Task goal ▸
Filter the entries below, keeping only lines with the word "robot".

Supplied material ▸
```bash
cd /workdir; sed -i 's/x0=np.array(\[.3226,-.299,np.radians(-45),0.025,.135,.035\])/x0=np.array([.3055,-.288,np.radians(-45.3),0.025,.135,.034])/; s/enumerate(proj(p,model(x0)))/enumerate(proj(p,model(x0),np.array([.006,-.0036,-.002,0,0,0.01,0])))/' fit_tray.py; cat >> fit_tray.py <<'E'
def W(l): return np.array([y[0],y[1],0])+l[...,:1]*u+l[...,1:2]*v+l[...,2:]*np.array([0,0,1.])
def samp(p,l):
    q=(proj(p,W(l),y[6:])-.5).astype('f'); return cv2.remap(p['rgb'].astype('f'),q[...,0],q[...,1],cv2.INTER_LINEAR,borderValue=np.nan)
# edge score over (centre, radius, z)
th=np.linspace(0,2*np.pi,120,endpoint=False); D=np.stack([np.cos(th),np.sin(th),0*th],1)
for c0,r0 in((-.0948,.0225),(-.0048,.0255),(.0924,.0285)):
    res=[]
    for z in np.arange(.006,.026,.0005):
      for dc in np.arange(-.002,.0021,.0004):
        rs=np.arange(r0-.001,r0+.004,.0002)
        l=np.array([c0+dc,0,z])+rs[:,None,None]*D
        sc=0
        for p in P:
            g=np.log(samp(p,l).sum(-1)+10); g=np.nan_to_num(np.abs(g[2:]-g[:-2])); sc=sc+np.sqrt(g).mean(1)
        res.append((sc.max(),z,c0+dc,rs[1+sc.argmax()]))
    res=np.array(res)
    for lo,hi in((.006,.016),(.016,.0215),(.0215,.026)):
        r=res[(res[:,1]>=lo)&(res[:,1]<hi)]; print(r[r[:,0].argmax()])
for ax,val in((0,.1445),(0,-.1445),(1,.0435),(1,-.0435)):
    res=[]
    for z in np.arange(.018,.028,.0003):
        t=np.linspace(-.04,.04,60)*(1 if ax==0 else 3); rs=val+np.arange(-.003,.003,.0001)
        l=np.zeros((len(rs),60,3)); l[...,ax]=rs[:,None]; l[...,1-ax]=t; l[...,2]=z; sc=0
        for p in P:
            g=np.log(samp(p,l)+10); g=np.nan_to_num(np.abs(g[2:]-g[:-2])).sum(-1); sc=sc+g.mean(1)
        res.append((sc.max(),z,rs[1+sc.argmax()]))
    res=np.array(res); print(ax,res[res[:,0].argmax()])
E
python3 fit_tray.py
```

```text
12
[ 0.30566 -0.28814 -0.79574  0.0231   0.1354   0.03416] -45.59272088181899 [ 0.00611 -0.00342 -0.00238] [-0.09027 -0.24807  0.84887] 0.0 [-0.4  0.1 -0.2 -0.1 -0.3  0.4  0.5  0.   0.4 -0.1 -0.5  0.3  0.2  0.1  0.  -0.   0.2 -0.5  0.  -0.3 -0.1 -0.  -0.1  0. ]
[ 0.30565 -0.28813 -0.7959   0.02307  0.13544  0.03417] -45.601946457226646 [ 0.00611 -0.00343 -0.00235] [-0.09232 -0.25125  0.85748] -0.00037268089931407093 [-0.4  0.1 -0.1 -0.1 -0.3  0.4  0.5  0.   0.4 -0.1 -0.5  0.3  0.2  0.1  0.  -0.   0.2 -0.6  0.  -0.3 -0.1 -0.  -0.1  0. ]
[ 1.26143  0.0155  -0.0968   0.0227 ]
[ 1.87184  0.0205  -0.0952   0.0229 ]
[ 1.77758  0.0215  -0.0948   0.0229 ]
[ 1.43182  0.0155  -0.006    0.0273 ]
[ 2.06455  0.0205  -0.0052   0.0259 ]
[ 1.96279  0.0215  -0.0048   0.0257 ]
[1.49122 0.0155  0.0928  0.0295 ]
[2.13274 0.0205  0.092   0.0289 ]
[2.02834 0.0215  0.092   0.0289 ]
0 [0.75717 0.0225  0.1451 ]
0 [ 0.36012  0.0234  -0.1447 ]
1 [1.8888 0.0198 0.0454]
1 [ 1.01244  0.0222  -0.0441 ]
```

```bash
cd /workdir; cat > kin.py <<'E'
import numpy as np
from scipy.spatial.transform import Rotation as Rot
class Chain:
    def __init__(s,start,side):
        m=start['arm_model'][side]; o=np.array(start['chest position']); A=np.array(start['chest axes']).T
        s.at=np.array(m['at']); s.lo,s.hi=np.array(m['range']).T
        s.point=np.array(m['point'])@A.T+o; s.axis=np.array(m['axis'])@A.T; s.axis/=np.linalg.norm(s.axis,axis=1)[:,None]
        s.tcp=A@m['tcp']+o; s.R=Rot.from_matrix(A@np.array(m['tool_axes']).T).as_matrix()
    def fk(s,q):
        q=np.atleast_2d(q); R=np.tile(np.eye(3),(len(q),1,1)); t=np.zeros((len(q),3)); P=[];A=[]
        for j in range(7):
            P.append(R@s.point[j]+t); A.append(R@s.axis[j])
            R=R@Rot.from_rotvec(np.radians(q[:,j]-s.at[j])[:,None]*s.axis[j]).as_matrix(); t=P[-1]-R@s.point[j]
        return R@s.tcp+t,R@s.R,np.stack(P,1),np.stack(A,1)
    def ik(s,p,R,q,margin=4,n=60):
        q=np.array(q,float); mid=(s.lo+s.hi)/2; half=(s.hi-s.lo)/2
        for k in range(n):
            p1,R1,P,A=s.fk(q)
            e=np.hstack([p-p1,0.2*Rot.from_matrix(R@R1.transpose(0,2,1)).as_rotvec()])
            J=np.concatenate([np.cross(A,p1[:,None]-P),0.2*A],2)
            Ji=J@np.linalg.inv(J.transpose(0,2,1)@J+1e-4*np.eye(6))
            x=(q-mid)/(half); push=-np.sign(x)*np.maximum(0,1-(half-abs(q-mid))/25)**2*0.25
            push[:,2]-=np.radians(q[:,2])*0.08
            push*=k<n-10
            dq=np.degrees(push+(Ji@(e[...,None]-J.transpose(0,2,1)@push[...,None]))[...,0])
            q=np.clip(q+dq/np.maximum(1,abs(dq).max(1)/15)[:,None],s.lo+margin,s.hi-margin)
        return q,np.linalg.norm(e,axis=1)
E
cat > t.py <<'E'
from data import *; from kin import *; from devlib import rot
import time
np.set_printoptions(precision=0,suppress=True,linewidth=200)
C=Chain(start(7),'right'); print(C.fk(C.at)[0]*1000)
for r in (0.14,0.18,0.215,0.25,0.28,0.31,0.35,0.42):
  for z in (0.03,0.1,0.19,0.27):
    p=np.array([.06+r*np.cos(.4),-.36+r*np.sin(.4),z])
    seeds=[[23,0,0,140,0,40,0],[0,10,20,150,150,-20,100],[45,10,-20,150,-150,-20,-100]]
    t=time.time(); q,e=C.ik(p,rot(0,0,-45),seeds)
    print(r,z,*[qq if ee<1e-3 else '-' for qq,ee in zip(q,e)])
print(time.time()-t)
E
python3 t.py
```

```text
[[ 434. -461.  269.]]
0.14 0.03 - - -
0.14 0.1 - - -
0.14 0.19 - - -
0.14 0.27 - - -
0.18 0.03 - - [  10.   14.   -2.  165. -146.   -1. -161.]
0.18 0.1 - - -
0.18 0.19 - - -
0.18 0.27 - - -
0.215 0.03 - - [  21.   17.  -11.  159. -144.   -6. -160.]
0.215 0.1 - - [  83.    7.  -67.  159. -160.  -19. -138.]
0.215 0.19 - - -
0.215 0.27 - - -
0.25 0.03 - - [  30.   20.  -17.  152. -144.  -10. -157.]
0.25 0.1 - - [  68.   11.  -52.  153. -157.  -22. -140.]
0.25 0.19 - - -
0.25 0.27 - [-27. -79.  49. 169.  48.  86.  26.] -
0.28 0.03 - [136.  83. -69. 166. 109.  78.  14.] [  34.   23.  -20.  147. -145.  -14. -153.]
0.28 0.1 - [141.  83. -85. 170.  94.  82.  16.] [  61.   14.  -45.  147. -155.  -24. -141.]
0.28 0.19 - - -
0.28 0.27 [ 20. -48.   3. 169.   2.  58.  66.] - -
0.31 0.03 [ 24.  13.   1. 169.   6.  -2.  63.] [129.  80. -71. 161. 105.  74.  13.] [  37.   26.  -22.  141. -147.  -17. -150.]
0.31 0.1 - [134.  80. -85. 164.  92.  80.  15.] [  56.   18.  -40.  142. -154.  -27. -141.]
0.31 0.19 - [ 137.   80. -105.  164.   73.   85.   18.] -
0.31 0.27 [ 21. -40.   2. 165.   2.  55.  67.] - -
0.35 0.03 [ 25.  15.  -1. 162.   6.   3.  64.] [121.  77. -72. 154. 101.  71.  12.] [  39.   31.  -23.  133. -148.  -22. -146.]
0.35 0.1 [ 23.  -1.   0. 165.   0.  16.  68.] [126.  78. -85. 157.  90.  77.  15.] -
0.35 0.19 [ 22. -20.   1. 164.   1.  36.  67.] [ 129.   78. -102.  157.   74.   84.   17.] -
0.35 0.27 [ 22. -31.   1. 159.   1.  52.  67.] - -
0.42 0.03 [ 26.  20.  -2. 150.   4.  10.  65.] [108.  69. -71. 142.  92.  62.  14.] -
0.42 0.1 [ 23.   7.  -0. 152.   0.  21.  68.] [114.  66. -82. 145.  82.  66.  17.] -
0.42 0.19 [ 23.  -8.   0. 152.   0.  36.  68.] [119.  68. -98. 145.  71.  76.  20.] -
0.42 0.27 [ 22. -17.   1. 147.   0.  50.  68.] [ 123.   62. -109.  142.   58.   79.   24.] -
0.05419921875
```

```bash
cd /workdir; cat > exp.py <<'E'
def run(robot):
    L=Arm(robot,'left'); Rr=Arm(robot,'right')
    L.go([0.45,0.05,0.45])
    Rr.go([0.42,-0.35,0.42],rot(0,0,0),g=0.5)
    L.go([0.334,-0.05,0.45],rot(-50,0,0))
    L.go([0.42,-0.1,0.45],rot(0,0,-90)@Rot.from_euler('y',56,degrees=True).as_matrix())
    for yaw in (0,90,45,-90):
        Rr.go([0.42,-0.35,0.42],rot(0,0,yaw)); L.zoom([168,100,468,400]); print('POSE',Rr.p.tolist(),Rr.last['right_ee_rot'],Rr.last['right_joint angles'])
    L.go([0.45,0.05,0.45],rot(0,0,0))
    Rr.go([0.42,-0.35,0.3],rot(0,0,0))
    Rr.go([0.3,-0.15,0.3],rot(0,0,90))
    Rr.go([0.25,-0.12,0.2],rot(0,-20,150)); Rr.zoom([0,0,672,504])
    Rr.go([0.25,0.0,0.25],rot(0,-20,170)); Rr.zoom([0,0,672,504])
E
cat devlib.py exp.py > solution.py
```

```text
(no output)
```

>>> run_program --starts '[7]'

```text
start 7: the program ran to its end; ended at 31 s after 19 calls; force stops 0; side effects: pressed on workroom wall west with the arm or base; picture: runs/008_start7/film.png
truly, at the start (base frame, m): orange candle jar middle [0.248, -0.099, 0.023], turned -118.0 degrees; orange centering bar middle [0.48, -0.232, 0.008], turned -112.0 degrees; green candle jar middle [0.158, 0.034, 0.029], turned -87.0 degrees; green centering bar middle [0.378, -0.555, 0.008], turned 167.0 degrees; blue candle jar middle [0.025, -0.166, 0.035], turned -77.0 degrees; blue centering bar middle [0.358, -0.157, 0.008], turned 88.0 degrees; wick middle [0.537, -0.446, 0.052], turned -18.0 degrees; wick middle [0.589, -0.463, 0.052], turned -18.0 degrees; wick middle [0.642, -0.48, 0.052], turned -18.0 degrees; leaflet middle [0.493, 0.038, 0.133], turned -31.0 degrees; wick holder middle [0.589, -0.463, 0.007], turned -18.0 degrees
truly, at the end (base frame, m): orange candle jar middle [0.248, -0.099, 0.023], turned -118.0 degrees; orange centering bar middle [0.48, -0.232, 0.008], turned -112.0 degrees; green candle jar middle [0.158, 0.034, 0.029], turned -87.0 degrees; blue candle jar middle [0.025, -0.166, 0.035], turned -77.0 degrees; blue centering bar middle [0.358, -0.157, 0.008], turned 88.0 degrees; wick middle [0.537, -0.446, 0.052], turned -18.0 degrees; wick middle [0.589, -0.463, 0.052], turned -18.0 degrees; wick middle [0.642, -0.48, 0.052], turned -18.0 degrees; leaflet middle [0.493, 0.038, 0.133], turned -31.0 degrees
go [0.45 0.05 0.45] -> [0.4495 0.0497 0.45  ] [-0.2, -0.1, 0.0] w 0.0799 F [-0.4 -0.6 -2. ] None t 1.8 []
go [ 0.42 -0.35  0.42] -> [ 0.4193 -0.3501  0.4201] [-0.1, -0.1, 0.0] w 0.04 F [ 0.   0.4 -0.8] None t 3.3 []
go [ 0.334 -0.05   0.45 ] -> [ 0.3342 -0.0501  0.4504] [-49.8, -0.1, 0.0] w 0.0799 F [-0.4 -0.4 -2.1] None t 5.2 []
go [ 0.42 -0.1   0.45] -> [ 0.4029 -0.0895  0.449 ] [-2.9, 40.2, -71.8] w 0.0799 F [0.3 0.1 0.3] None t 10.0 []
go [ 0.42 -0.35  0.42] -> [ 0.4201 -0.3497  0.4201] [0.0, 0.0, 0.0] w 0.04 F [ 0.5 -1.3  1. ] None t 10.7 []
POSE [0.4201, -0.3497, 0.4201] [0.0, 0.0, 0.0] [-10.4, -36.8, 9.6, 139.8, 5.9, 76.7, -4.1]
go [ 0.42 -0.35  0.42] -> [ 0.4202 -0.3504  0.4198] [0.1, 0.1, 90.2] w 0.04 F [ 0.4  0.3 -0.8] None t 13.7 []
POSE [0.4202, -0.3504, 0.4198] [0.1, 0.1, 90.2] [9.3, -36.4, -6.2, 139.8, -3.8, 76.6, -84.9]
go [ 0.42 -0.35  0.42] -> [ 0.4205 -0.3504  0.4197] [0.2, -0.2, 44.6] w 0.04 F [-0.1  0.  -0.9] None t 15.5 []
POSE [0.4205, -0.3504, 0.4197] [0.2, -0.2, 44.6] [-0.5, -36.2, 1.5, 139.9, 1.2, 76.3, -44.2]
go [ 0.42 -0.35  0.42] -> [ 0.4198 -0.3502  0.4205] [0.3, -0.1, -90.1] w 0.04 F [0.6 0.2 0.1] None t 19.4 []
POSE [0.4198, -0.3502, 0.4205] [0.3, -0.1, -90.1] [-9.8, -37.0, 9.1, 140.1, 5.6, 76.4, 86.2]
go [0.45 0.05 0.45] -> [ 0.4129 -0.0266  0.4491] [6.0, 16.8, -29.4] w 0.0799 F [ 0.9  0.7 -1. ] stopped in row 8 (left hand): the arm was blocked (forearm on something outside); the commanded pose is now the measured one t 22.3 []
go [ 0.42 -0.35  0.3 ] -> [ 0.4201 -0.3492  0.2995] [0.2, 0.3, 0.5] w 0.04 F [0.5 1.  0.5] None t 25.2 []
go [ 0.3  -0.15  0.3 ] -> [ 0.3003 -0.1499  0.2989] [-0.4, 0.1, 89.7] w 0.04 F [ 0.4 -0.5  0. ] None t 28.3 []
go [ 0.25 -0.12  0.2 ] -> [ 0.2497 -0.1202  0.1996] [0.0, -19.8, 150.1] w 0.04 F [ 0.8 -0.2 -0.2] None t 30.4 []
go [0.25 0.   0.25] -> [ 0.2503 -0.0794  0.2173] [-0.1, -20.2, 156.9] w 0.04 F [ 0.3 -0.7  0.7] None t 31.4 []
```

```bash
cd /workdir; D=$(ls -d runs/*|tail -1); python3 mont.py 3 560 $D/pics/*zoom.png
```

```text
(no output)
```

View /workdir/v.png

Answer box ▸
def run(robot):
    L=Arm(robot,'left'); Rr=Arm(robot,'right')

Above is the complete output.